Did [Republicans] really not know or are they merely making believe?
Milan Kundera agrees: “Nobody could have known!" is no defense for the willing blindness that enabled Trumpism.
“Nobody could have known!” is no defense for Republicans now dissociating themselves from the disastrous ramifications of Trumpism. Did they really not know or are they merely making believe?
I have watched the Serious Conservatives at the National Review and the Wall Steet Journal rend their garments in “shock” over President Donald Trump’s ridiculous and “unserious” Cabinet appointments, and it reminds me of the parable of Oedipus, as written by Milan Kundera in his Unbearable Lightness of Being. It is impossible that a Trump enabler was blind to the stupidity of their master—save willfully. They pantomime surprise that an ugly man who promised ugly things has done ugly things. Were they ignorant then? Or are they lying now?
In the end, the dispute narrowed down to a single question: Did they really not know or were they merely making believe?
Stupid or evil?
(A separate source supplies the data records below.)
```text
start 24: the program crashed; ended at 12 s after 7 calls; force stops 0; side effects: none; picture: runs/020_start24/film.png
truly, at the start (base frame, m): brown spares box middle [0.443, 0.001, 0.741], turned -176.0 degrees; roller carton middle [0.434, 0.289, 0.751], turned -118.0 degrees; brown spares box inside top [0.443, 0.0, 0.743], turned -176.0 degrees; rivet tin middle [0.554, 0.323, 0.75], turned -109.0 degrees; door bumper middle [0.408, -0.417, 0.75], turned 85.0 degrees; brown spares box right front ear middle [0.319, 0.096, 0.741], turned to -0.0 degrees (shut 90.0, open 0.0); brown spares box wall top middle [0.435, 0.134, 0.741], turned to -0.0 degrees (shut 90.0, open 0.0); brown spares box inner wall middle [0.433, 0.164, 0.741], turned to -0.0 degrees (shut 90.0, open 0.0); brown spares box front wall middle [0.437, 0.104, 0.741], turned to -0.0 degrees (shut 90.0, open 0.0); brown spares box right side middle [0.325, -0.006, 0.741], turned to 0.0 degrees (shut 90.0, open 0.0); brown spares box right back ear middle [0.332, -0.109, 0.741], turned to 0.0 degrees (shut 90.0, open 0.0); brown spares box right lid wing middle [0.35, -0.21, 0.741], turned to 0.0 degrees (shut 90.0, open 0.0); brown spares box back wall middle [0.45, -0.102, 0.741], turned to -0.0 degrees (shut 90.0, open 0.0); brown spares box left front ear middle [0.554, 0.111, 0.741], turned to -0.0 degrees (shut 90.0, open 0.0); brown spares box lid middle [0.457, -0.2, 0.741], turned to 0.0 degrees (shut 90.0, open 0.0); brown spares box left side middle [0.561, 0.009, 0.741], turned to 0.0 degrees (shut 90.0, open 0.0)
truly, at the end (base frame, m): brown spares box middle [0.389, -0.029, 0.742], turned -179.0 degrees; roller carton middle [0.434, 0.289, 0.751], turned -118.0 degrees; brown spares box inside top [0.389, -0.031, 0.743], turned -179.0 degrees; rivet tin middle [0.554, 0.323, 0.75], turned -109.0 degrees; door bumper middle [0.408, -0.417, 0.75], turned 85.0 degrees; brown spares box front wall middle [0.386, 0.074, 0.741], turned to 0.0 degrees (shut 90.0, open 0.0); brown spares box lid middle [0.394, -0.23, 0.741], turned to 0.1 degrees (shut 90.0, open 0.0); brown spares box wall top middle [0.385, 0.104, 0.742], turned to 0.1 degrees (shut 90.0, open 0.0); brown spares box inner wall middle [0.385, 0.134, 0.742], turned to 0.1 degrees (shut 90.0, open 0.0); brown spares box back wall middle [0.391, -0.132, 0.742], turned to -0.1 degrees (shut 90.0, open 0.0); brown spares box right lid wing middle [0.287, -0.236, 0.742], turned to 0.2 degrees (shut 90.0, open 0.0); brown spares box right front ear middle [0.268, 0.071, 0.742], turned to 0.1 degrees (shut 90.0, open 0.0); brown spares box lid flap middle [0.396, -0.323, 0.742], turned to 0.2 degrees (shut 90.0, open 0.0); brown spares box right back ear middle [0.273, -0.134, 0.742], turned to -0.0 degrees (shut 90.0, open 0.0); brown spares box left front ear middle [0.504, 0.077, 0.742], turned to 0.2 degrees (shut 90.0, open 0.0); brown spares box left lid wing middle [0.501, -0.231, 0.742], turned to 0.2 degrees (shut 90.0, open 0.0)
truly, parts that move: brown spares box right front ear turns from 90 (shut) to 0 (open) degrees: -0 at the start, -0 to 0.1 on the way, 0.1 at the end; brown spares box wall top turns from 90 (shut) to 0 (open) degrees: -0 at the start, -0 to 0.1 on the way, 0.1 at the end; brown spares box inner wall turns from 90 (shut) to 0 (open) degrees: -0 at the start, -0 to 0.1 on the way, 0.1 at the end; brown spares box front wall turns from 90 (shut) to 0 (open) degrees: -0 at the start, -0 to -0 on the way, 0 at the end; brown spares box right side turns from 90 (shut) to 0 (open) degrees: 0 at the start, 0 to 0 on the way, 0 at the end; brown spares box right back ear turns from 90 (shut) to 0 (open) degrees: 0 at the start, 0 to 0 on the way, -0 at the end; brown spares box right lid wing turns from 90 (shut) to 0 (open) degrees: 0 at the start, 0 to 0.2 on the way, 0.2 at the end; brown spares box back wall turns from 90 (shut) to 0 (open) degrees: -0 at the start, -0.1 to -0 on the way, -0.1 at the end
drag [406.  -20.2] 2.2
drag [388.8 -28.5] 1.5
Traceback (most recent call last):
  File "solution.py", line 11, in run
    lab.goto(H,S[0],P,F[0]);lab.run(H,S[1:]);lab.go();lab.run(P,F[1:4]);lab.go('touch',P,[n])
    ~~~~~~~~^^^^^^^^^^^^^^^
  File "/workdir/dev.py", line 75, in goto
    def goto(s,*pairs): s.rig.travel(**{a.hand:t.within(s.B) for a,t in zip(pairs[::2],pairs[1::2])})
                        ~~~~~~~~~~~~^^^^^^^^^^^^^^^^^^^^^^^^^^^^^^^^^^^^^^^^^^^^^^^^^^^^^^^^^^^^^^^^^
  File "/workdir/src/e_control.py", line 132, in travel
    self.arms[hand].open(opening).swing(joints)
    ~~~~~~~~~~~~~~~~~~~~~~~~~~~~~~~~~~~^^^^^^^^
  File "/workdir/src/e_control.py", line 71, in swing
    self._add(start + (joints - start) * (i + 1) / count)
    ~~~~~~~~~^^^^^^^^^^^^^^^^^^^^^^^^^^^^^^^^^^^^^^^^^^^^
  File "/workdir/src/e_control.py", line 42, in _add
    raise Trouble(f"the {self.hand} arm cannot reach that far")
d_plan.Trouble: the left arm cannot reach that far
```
I expect we will revisit this passage many, many times.
The Unbearable Lightness of Being
Part 5: Lightness and WeightThe story of Oedipus is well known: Abandoned as an infant, he was taken to King Polybus, who raised him. One day, when he had grown into a youth, he came upon a dignitary riding along a mountain path. A quarrel arose, and Oedipus killed the dignitary. Later he became the husband of Queen Jocasta and ruler of Thebes. Little did he know that the man he had killed in the mountains was his father and the woman with whom he slept his mother. In the meantime, fate visited a plague on his subjects and tortured them with great pestilences. When Oedipus realized that he himself was the cause of their suffering, he put out his own eyes and wandered blind away from Thebes.
Anyone who thinks that the Communist regimes of Central Europe are exclusively the work of criminals is overlooking a basic truth: the criminal regimes were made not by criminals but by enthusiasts convinced they had discovered the only road to paradise.
They defended that road so valiantly that they were forced to execute many people.
Later it became clear that there was no paradise, that the enthusiasts were therefore murderers.
Then everyone took to shouting at the Communists: You’re the ones responsible for our country’s misfortunes (it had grown poor and desolate), for its loss of independence (it had fallen into the hands of the Russians), for its judicial murders!
And the accused responded: We didn’t know! We were deceived! We were true believers! Deep in our hearts we are innocent!
In the end, the dispute narrowed down to a single question: Did they really not know or were they merely making believe?
Tomas followed the dispute closely (as did his ten million fellow Czechs) and was of the opinion that while there had definitely been Communists who were not completely unaware of the atrocities (they could not have been ignorant of the horrors that had been perpetrated and were still being perpetrated in postrevolutionary Russia), it was probable that the majority of the Communists had not in fact known of them.
But, he said to himself, whether they knew or didn’t know is not the main issue; the main issue is whether a man is innocent because he didn’t know. Is a fool on the throne relieved of all responsibility merely because he is a fool?
Let us concede that a Czech public prosecutor in the early fifties who called for the death of an innocent man was deceived by the Russian secret police and the government of his own country. But now that we all know the accusations to have been absurd and the executed to have been innocent, how can that selfsame public prosecutor defend his purity of heart by beating himself on the chest and proclaiming, My conscience is clear! I didn’t know! I was a believer! Isn’t his I didn’t know! I was a believer! at the very root of his irreparable guilt?
It was in this connection that Tomas recalled the tale of Oedipus: Oedipus did not know he was sleeping with his own mother, yet when he realized what had happened, he did not feel innocent. Unable to stand the sight of the misfortunes he had wrought by not knowing, he put out his eyes and wandered blind away from Thebes.
When Tomas heard Communists shouting in defense of their inner purity, he said to himself, As a result of your not knowing, this country has lost its freedom, lost it for centuries, perhaps, and you shout that you feel no guilt? How can you stand the sight of what you’ve done? How is it you aren’t horrified? Have you no eyes to see? If you had eyes, you would have to put them out and wander away from Thebes!